While there is no blanket immunity that exempts lawyers from being deposed, we recognize that such a practice has the potential to disrupt- the adversarial system and to increase the time and costs of litigation. Moreover, allowing the deposition of a party’s attorney offers the possibility that such discovery could be used strategically as an opportunity for harassment. Accordingly, the tactic of seeking discovery from opposing counsel should be disfavored, and we take a stringent view toward allowing depositions of opposing counsel.
In the instant case, however, both plaintiff and co-defendants have brought suit against Mason alleging negligence, negligence per se, breach of contract, and the unauthorized practice of law.
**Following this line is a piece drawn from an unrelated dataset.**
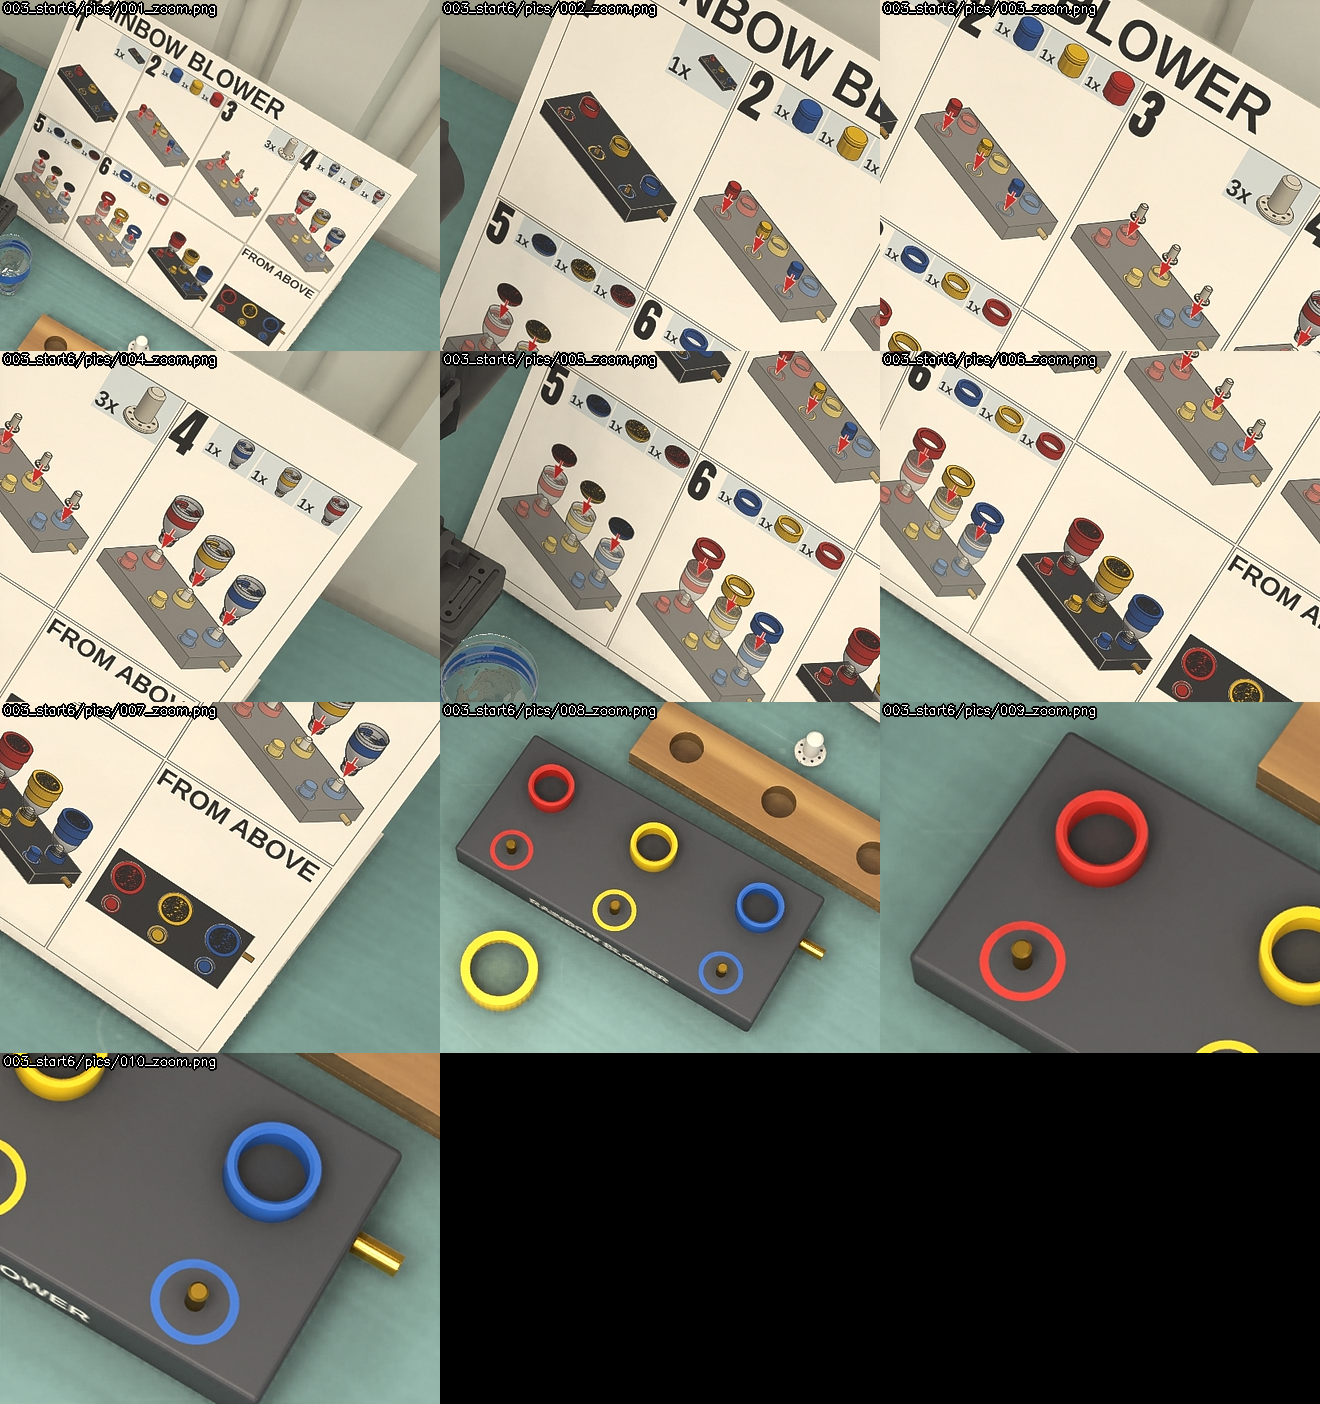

Each of these claims is premised on Mason’s drafting of the option to purchase contained in the lease. Attorneys for plaintiff and co-defendants extended the lease by agreement “under the same terms as therein provided.” Mason argues that the plaintiff and co-defendants have adopted or ratified the option to purchase and should be es-topped from pursuing such claims.
According to the record, Garcia testified by deposition that there was not a written lease extension and any oral extension was made by her attorney, C. Frank Wood. She had no first hand information regarding the extension of the lease. Nila Wipf testified that she did not know whether Graham, her attorney, had extended the lease in question for three additional months under the same terms provided in *314the lease. Wipf testified that she did not know what the December 31, 2003 letter from Wood to Graham meant.
We believe that Mason has shown that it is seeking discovery that is relevant to the claims and defenses at issue in this lawsuit and that discovery is necessary to the presentation of its case. Mason has explored other methods to obtain the necessary discovery, that is, by deposing Garcia and Wipf, and it possesses no other means to obtain the necessary information. The discovery is not cumulative and does not appear available from any other source.
Moreover, we note that, to the extent that Mason seeks to discover communications between Graham and Wood, such communications would not be covered by the attorney-client privilege. Accordingly, Mason may depose Graham and Wood for facts relevant to Mason’s affirmative defenses of ratification and estoppel.
In handling these depositions, the parties may follow the procedure set out by the Texas Supreme Court in West v. Sóli-to, 563 S.W.2d 240 (Tex.1978). See id. at 246. At the depositions, the deponents may assert privilege and refuse to answer any questions violating the attorney-client privilege. Id. After completing the deposition as to all other matters, the examining party may apply to the trial court for an order to compel answers to the contested questions, at which time the trial court can determine whether the matter sought to be discovered is covered by privilege. Id. An order could then be issued compelling answers to those questions covering matters not within the privilege. Id.2
D. Conclusion
Because respondent’s abuse of discretion prevents Mason from developing relevant evidence pertaining to its defenses, Mason has no adequate remedy at law. See Walker, 827 S.W.2d at 843. Accordingly, we conditionally grant Mason’s petition for writ of mandamus and order respondent to vacate his order of April 13, 2005, and to conduct further proceedings consistent with this opinion. We are confident that respondent will comply with our ruling. The writ will issue only if respondent fails to vacate his order denying the depositions.